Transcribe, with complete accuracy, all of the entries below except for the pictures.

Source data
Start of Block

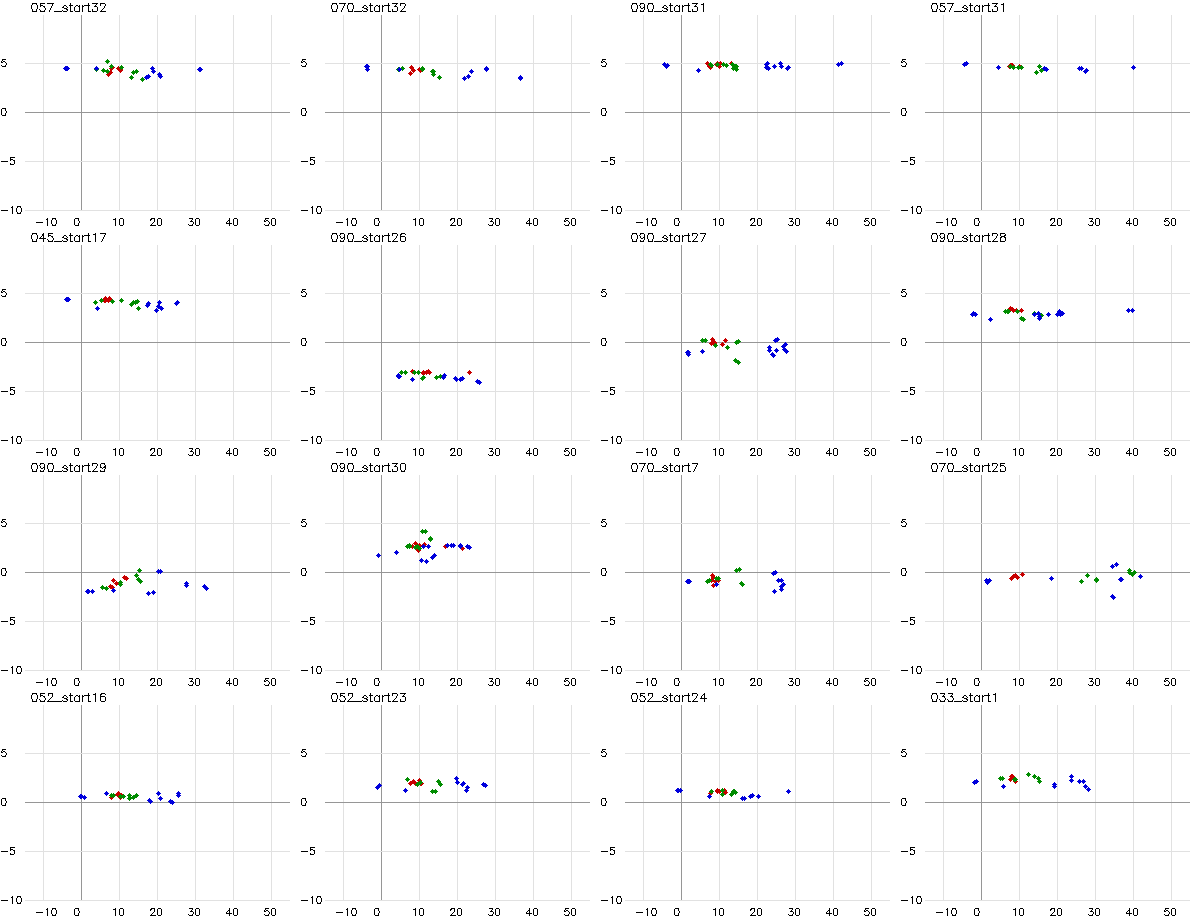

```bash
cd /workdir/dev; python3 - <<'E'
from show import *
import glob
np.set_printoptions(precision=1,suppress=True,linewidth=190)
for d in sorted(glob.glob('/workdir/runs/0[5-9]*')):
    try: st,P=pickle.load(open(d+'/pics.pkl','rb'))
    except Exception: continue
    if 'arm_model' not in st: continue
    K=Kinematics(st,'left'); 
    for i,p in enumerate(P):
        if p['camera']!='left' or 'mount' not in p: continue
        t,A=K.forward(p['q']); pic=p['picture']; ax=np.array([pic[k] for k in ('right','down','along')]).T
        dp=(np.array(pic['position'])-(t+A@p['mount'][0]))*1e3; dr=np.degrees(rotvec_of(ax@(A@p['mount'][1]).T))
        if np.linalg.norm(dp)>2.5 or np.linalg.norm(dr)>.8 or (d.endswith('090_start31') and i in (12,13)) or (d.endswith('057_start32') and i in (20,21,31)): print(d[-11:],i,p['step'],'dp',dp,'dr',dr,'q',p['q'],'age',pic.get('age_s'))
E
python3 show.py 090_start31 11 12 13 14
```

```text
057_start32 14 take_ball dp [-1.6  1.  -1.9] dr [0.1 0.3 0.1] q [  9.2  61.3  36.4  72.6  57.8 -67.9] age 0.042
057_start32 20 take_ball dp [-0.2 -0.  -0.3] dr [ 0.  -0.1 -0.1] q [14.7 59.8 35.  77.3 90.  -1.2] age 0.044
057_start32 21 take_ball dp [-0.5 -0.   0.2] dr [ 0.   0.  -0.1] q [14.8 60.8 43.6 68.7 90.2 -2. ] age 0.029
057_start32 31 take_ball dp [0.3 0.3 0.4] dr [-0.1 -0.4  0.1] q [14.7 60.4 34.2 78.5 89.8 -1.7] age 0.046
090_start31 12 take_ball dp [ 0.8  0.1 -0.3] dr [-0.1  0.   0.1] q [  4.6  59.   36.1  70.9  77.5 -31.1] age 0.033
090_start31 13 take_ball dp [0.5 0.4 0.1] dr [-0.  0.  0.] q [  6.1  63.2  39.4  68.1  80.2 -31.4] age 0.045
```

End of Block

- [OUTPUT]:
```bash
cd /workdir/dev; python3 - <<'E'
from show import *
import glob
np.set_printoptions(precision=1,suppress=True,linewidth=190)
for d in sorted(glob.glob('/workdir/runs/0[5-9]*')):
    try: st,P=pickle.load(open(d+'/pics.pkl','rb'))
    except Exception: continue
    if 'arm_model' not in st: continue
    K=Kinematics(st,'left'); 
    for i,p in enumerate(P):
        if p['camera']!='left' or 'mount' not in p: continue
        t,A=K.forward(p['q']); pic=p['picture']; ax=np.array([pic[k] for k in ('right','down','along')]).T
        dp=(np.array(pic['position'])-(t+A@p['mount'][0]))*1e3; dr=np.degrees(rotvec_of(ax@(A@p['mount'][1]).T))
        if np.linalg.norm(dp)>2.5 or np.linalg.norm(dr)>.8 or (d.endswith('090_start31') and i in (12,13)) or (d.endswith('057_start32') and i in (20,21,31)): print(d[-11:],i,p['step'],'dp',dp,'dr',dr,'q',p['q'],'age',pic.get('age_s'))
E
python3 show.py 090_start31 11 12 13 14
```

```text
057_start32 14 take_ball dp [-1.6  1.  -1.9] dr [0.1 0.3 0.1] q [  9.2  61.3  36.4  72.6  57.8 -67.9] age 0.042
057_start32 20 take_ball dp [-0.2 -0.  -0.3] dr [ 0.  -0.1 -0.1] q [14.7 59.8 35.  77.3 90.  -1.2] age 0.044
057_start32 21 take_ball dp [-0.5 -0.   0.2] dr [ 0.   0.  -0.1] q [14.8 60.8 43.6 68.7 90.2 -2. ] age 0.029
057_start32 31 take_ball dp [0.3 0.3 0.4] dr [-0.1 -0.4  0.1] q [14.7 60.4 34.2 78.5 89.8 -1.7] age 0.046
090_start31 12 take_ball dp [ 0.8  0.1 -0.3] dr [-0.1  0.   0.1] q [  4.6  59.   36.1  70.9  77.5 -31.1] age 0.033
090_start31 13 take_ball dp [0.5 0.4 0.1] dr [-0.  0.  0.] q [  6.1  63.2  39.4  68.1  80.2 -31.4] age 0.045
```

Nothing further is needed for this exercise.